Can Dogs Experience Jealousy?
Anyone who thinks dogs can’t feel jealousy has never met my dog. My French Bulldog, Huggs, is very well-behaved. Trained as therapy dog, he is quiet and low-key, that is until you are not paying “enough” attention to him. He is well known in the family for wanting something anytime you are doing anything else. Whether that means climbing onto your newspaper or casually leaning backwards across your lap so you can’t possibly use your laptop, making dolphin-esque noises when you stop touching him, or squeezing himself between my husband and I, he is either extraordinarily jealous, or the biggest attention-whore known to dog-kind, or both. I’ll go with both.
As a kid we had Simon the Lhasa Apso who was happy as can be until we introduced our second dog, a Shih Tzunamed Wally. When Simon wasn’t hiding under the bed in protest, he took to stealing things from the bedrooms and would run by tossing it in the air so everyone would come after it and away from whatever adorable thing Wally was doing. Was he jealous? If he was a kid, we probably would have sat down with him and told him that we loved him and his new brother equally and they get the same amount of attention. But if you are a first born child, you probably felt what Simon felt: that it simply wasn’t true (did I mention I’m the baby of my family?)
I actually had this discussion about dogs and jealousy with my family just the other day. The common consensus was that jealousy is a complex emotion and therefore reserved for human feeling (and squabbling,) not something dogs would concern themselves with. But a new study from PLOS ONE, might make you rethink how dogs think.

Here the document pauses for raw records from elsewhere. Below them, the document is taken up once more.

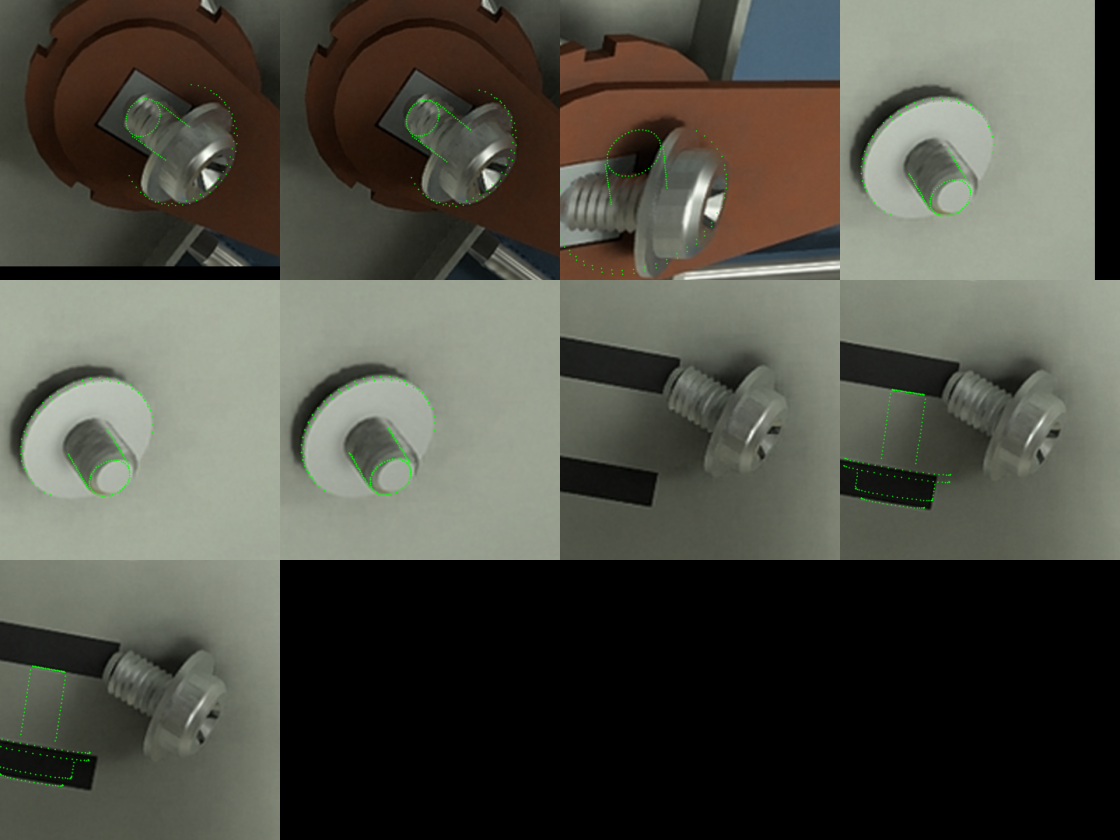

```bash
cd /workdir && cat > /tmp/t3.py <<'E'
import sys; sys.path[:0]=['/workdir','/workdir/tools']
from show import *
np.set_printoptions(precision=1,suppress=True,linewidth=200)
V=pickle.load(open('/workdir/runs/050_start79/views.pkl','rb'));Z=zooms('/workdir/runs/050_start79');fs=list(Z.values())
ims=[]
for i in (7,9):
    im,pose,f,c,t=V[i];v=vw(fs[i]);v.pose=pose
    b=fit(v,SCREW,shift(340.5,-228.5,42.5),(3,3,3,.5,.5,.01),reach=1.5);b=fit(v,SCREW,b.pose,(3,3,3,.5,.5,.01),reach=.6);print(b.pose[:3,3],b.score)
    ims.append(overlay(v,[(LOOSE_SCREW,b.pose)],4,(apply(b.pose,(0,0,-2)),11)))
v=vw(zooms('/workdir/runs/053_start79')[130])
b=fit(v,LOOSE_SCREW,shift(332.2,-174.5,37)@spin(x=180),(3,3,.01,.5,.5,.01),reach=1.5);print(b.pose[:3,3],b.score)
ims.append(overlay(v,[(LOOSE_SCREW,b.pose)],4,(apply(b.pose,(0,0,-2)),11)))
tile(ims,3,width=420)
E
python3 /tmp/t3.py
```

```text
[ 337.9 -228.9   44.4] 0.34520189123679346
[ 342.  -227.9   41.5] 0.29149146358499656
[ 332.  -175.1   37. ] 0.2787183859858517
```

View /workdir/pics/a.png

Adapting a test that has been used to determine jealous behavior in human infants, Psychologists from the University of California, San Diego researchers were able to determine that dogs do in fact feel jealous.
Researchers videotaped 36 small breed dogs reacting to their owners ignoring them and instead displaying affection to an animated, stuffed dog that barked, whined and wagged its tail. During these interactions with the plush pet, over three-quarters of the real dogs pushed or touched their owners. The dogs also made attempts to get in between the stuffed animal and the owners, or went as far as to growl at the imposter.
The findings mirror those of studies of 6-month-old babies who had jealous reaction to their moms interacting with a doll, but were less concerned about moms interacting with a book.
Psychologist Christine Harris, who led the study, says she’s been studying jealousy for many years — but in humans.
So what does she think of the dogs?
The fact that these dogs seemed like they were trying to draw their owners away from the stuffed animal indicates that they’re feeling something very similar to human jealousy, Harris says.
But in the end (as convincing as it seems) the study still doesn’t prove that dogs feel jealousy. “The problem is that [the researchers] didn’t look at how dogs would react just to those objects,” Laurie Santos , director of the Canine Cognition Center at Yale University tells NPR. Jealousy is a complex emotion. If we find out that dogs feel the same way, “either jealousy is less complicated because animals show it, or animals are more complicated than we thought.”
While the study might not be conclusive, there is no doubt that whether your call it jealousy, fear or sadness, dogs feel something when someone or something gets in the way of the love and attention they deserve. This site is filled with information helping dogs to adjust to life changes and additions of new family members, be it human, dog or other. Just like with humans, some dogs are likely to feel the pull of emotions greater than others.